De acuerdo: al final, lo que importa de El irlandés es que la dirige Martin Scorsese y que la interpretan Robert DeNiro, Al Pacino y Joe Pesci. El hecho de que se base en un libro de no ficción ha pasado bastante desapercibido en general; y es algo que no es precisamente trivial, puesto que debería convertir la película de Scorsese en un relato más o menos fidedigno y verídico de la mafia estadounidense. Sin embargo, como suele suceder, parece que ese supuesto naturalismo o realismo deja lugar a la ficción. En esas complejas fronteras entre la ficción y la no ficción se movió como pocos, o tal vez como ningún otro, Truman Capote. A sangre fría, libro de 1966, contaba el brutal asesinato de una familia americana tratando de apegarse todo lo posible a lo sucedido. Decía Capote que «cada palabra es verdad», algo discutido a día de hoy. El caso es que esa misma dimensión verista impregnó todas las decisiones tomadas a la hora de llevar la historia a la gran pantalla solamente un año después, en 1967. El título no cambió, A sangre fría.

Dirigida por Richard Brooks, al que seguramente se recuerde por La gata sobre el tejado de zinc, la película tiene como objetivo ser lo más parecido a un documental sobre el caso que alguien pueda ver. La maravillosa fotografía en blanco y negro, los actores poco conocidos, el guion tan fiel como fuese posible a la novela y, sobre todo, la utilización de las localizaciones reales le dan a la película una cualidad de testimonio pocas veces lograda. En el caso de las localizaciones la cosa llega al punto de usar la misma granja en la que la familia Clutter fue asesinada. No deja de haber algo casi mágico en el hecho de ver recreados unos sucesos tan incomprensibles en el mismo lugar en el que sucedieron, como si estuviéramos ante un antiguo ritual que trata de acercarnos a la realidad de los mismos.

Y es que al final lo que importa en A sangre fría es tratar de acercarse a un crimen incomprensible y arrojar algo de luz sobre sus posibles motivos. Las respuestas siempre van a ser, por supuesto, insuficientes en los detalles. Los dos criminales, magistralmente interpretados por Robert Blake y Scott Wilson, se convierten en unas figuras por las que es difícil no sentir lástima: consecuencias de un sistema que los arrastra al crimen y el asesinato, son tanto víctimas como verdugos. La mirada es fría, pero no por ello imparcial: busca denunciar los sucesos tanto como sus causas y esto consigue, en gran parte, gracias a que sabemos que lo que vemos no solamente pudo suceder, sino que efectivamente sucedió.

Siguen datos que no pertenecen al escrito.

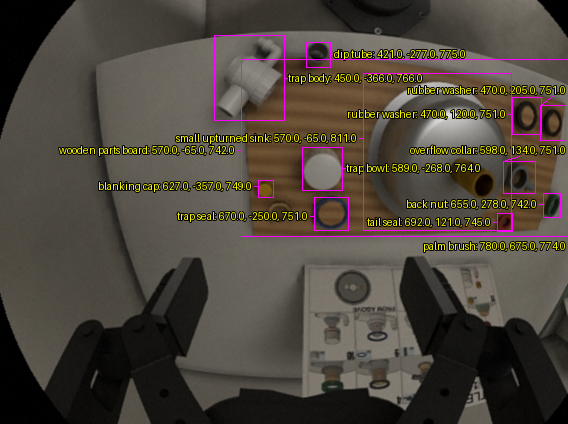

Merece cerrar estas escasas líneas reconociendo el claro posicionamiento de Richard Brooks, también guionista de la cinta, con respecto a la pena de muerte. Gracias a algunas escenas creadas al efecto, a la inclusión de un personaje periodista que no existe en el original y a su trabajo de dirección, es imposible que el espectador no tenga la sensación de que el ojo por ojo, la pena capital, no sirve para absolutamente nada. Esos asesinos abyectos terminan siendo un subproducto de la misma sociedad que creó a la aparentemente perfecta familia Clutter. Tan inocentes de su maldad como aquellos de su bondad, el asesinato no deja de ser tan terrible en un sentido como en el otro, con la diferencia de que uno de ellos es sancionado por las leyes y el pueblo, mientras el otro causa un revuelo casi sin fin. En Kansas, en realidad, no se ha ejecutado a ningún reo desde 1965, cuando cuatro de ellos fueron colgados; entre ellos Richard Hickock y Perry Edward Smith, protagonistas de A sangre fría y vehículos por los que la película nos habla de nuestra sociedad, de sus fallos y carencias, de la tensión a punto de estallar y de nosotros mismos. Y todo ello con conciencia social, sin dar respuestas fáciles y sin caer en el maniqueísmo. A sangre fría es una auténtica maravilla del séptimo arte, vaya.